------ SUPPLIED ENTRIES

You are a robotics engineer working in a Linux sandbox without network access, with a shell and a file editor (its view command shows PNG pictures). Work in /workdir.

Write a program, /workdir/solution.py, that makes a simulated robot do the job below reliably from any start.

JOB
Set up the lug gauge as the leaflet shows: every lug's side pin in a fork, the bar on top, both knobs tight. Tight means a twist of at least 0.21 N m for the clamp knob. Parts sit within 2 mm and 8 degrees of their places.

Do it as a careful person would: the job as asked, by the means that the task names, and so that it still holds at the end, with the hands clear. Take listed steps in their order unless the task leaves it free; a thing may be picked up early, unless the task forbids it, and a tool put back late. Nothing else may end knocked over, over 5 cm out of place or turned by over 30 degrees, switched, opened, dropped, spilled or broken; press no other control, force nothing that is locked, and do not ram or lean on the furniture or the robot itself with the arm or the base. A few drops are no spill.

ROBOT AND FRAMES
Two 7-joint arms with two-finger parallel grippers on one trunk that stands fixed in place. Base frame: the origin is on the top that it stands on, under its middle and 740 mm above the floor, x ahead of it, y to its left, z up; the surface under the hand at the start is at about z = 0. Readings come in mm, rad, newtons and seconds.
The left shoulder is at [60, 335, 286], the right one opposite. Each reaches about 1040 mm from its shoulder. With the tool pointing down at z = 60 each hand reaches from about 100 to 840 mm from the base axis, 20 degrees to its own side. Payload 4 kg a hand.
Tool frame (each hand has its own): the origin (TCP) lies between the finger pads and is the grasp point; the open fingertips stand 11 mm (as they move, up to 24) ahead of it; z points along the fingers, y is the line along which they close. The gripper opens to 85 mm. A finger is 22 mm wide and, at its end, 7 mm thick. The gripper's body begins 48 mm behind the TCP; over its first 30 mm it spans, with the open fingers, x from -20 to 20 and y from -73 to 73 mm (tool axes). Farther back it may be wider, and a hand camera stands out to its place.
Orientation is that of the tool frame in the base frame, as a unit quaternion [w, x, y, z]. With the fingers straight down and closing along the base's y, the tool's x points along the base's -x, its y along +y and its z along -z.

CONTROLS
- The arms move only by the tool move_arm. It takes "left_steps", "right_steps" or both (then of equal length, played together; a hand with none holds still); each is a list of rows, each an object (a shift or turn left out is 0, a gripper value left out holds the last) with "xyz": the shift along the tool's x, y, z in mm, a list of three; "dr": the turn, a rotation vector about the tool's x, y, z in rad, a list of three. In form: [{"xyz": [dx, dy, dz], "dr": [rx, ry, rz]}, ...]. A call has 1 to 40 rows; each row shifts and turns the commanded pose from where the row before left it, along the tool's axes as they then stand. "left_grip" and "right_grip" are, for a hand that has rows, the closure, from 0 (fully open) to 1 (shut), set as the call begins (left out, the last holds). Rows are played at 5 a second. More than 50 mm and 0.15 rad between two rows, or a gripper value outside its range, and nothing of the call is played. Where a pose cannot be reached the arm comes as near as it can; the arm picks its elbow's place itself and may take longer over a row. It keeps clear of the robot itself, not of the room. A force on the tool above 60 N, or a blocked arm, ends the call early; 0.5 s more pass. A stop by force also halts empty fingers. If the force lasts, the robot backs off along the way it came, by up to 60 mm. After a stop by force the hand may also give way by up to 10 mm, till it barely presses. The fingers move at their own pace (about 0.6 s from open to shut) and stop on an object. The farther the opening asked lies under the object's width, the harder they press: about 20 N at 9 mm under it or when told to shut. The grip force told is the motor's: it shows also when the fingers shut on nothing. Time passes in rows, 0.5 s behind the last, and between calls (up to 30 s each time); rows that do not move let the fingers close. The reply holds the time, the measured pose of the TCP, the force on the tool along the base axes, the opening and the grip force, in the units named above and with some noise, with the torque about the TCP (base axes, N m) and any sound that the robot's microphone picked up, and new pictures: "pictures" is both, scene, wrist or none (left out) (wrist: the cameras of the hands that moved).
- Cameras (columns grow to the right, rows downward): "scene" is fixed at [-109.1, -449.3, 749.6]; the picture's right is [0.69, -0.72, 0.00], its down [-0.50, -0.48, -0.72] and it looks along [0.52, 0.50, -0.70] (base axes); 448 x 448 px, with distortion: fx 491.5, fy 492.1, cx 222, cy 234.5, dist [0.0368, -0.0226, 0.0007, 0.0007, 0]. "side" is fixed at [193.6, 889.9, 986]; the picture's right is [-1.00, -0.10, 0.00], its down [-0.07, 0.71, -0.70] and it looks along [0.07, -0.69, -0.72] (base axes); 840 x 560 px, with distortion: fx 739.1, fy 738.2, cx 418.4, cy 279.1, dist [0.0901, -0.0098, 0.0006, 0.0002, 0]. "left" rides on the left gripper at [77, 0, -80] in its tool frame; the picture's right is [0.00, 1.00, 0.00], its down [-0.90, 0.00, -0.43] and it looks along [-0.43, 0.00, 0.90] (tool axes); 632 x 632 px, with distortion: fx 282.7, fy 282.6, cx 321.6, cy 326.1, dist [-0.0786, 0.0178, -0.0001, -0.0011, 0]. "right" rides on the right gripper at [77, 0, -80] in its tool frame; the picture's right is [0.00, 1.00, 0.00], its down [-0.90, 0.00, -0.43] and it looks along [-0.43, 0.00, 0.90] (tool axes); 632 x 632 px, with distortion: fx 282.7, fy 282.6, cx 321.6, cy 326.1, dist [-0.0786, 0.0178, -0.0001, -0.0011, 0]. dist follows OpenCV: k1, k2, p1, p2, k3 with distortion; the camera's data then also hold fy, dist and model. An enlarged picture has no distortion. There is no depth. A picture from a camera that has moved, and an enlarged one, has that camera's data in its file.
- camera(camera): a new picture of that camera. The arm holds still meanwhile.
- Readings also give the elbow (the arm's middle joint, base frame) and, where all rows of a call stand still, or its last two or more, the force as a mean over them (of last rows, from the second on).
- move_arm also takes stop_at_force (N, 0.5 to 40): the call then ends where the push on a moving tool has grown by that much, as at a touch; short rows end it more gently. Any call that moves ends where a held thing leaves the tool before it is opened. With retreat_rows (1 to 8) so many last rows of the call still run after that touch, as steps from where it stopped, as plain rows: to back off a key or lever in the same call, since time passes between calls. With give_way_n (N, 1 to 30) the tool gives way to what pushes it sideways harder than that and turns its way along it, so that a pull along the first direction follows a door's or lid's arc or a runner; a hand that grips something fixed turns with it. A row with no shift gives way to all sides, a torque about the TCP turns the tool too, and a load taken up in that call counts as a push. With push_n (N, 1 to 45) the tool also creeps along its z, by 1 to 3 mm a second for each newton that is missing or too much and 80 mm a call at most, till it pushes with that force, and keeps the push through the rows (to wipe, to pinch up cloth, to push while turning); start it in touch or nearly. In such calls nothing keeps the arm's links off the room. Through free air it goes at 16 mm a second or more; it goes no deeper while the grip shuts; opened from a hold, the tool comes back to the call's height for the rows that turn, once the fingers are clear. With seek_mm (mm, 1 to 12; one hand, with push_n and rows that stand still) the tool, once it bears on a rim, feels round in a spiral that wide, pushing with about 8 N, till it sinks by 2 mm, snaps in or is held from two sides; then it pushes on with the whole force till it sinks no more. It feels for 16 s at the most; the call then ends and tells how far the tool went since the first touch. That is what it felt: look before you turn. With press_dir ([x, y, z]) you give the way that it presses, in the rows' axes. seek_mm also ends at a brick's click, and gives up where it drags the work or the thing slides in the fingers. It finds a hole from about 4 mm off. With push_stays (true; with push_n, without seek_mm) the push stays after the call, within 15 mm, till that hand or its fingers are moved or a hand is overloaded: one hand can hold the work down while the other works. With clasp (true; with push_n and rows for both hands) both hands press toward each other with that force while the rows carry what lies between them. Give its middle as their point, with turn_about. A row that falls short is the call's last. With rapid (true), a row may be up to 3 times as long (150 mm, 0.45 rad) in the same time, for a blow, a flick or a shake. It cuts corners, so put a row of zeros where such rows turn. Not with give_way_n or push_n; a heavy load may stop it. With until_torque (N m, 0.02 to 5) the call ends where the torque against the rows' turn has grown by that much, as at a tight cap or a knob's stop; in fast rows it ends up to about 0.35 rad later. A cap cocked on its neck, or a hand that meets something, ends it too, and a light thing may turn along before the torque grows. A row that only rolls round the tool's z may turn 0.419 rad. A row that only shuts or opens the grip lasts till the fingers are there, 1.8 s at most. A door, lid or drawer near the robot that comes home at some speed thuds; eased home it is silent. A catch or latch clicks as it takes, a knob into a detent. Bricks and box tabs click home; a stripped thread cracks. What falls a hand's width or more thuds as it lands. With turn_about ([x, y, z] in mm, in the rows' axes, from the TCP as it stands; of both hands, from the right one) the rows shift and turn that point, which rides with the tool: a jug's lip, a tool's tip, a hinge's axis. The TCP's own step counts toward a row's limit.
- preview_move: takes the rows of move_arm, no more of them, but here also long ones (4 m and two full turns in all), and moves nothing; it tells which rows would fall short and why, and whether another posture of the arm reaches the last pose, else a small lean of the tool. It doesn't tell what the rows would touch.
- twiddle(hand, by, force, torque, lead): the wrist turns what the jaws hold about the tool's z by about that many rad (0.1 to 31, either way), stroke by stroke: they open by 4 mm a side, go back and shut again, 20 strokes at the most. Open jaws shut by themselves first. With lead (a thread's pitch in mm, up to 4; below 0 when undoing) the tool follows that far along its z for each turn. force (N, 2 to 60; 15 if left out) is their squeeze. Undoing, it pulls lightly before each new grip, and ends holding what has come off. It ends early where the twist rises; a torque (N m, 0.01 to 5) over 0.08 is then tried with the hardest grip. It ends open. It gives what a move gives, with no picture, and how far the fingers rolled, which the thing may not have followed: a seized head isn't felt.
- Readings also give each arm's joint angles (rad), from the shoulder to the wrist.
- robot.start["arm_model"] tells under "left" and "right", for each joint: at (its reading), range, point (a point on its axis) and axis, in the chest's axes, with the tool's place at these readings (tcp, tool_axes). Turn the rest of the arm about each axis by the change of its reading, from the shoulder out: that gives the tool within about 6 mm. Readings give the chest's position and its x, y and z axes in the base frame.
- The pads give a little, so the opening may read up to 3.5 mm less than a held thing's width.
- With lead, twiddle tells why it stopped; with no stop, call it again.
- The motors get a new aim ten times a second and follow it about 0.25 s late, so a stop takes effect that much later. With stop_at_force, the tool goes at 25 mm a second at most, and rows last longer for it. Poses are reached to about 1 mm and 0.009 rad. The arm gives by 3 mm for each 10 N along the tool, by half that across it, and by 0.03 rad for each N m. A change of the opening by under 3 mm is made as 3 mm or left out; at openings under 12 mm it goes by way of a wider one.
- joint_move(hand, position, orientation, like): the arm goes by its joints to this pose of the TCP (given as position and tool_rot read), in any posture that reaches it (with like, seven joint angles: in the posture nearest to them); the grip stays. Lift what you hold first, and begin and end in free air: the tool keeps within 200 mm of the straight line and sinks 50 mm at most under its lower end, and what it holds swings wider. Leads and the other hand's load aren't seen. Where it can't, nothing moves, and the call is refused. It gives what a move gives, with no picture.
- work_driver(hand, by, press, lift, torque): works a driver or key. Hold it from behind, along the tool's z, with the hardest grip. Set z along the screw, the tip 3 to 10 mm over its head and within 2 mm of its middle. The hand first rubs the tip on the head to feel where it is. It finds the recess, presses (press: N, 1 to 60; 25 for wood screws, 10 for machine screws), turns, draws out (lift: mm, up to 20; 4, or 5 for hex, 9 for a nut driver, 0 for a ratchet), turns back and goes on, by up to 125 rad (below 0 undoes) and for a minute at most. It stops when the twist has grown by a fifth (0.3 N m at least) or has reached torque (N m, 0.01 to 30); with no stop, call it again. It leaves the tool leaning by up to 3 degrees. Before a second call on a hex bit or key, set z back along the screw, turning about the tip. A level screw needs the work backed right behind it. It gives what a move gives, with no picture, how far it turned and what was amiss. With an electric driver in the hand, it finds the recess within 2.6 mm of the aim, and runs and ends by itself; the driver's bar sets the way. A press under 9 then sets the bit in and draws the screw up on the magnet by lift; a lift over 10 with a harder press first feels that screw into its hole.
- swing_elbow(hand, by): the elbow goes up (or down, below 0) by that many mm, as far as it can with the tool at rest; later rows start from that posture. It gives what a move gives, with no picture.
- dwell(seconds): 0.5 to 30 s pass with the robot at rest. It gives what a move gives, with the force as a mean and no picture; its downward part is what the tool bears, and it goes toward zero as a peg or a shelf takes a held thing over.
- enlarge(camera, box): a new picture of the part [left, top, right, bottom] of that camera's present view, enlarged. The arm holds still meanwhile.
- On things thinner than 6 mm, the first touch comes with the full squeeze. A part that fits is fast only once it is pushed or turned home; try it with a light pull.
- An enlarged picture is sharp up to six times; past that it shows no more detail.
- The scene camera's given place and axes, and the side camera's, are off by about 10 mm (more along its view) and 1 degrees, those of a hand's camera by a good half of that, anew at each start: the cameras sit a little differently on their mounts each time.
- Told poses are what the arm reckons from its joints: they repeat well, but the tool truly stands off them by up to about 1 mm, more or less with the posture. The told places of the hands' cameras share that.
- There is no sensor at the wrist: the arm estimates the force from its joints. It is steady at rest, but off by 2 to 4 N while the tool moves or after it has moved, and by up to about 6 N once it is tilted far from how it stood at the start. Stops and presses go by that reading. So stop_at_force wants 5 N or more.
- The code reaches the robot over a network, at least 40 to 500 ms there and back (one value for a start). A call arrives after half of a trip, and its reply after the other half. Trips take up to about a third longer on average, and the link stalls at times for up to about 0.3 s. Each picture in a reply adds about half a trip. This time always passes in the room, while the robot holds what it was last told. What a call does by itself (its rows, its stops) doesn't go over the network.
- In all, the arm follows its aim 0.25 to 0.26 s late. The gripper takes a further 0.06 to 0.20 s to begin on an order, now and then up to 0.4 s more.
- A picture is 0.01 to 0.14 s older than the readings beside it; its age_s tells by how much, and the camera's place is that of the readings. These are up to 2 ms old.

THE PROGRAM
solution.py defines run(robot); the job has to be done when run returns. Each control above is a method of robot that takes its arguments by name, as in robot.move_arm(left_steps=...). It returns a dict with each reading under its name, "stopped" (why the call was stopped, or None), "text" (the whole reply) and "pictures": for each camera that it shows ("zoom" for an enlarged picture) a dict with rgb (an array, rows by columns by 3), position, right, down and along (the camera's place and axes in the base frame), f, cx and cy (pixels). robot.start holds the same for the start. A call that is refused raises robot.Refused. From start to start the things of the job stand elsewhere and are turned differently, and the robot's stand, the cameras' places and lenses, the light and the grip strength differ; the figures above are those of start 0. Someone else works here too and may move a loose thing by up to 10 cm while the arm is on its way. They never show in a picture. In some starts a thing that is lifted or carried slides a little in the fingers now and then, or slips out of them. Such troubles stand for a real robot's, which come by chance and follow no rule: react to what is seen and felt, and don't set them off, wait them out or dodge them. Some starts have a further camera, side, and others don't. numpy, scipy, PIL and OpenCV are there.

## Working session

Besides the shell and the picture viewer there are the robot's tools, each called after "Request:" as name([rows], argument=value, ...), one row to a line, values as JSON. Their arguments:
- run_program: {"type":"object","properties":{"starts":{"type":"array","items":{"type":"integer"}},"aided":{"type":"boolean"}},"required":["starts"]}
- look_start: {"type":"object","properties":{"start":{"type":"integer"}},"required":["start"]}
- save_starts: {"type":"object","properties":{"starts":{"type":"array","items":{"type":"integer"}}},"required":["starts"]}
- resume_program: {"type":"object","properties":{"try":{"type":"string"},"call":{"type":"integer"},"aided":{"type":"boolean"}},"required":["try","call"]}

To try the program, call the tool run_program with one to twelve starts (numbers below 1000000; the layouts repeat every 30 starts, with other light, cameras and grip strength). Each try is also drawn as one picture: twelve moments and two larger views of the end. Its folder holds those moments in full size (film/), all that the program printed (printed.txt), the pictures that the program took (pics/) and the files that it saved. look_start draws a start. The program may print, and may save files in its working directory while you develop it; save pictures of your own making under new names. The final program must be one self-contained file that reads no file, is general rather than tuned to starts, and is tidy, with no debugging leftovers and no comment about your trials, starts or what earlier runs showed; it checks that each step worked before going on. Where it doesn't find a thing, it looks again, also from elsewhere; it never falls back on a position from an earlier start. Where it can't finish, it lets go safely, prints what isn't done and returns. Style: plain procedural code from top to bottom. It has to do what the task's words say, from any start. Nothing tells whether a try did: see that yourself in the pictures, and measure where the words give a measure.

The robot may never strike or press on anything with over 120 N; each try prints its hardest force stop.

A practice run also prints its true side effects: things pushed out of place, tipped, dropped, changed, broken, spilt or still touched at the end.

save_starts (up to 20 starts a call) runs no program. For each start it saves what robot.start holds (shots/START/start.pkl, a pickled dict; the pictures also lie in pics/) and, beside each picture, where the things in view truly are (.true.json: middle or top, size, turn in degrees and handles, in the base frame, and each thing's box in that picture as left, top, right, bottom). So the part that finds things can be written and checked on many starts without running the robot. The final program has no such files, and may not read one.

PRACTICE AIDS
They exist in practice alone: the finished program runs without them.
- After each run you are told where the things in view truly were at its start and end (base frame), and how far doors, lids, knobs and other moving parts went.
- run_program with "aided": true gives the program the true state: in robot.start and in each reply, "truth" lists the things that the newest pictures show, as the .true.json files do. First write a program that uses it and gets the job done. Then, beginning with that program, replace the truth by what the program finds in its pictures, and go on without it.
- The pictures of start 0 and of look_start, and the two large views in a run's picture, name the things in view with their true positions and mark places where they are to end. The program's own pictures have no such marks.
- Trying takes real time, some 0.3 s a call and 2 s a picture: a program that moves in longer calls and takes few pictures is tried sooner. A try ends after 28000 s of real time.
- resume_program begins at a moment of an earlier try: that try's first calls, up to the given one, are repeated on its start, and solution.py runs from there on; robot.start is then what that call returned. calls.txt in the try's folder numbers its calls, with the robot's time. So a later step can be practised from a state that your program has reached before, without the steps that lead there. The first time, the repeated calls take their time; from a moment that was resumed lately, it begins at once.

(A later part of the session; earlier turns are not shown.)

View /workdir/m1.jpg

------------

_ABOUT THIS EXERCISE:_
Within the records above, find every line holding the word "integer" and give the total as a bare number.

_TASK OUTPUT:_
4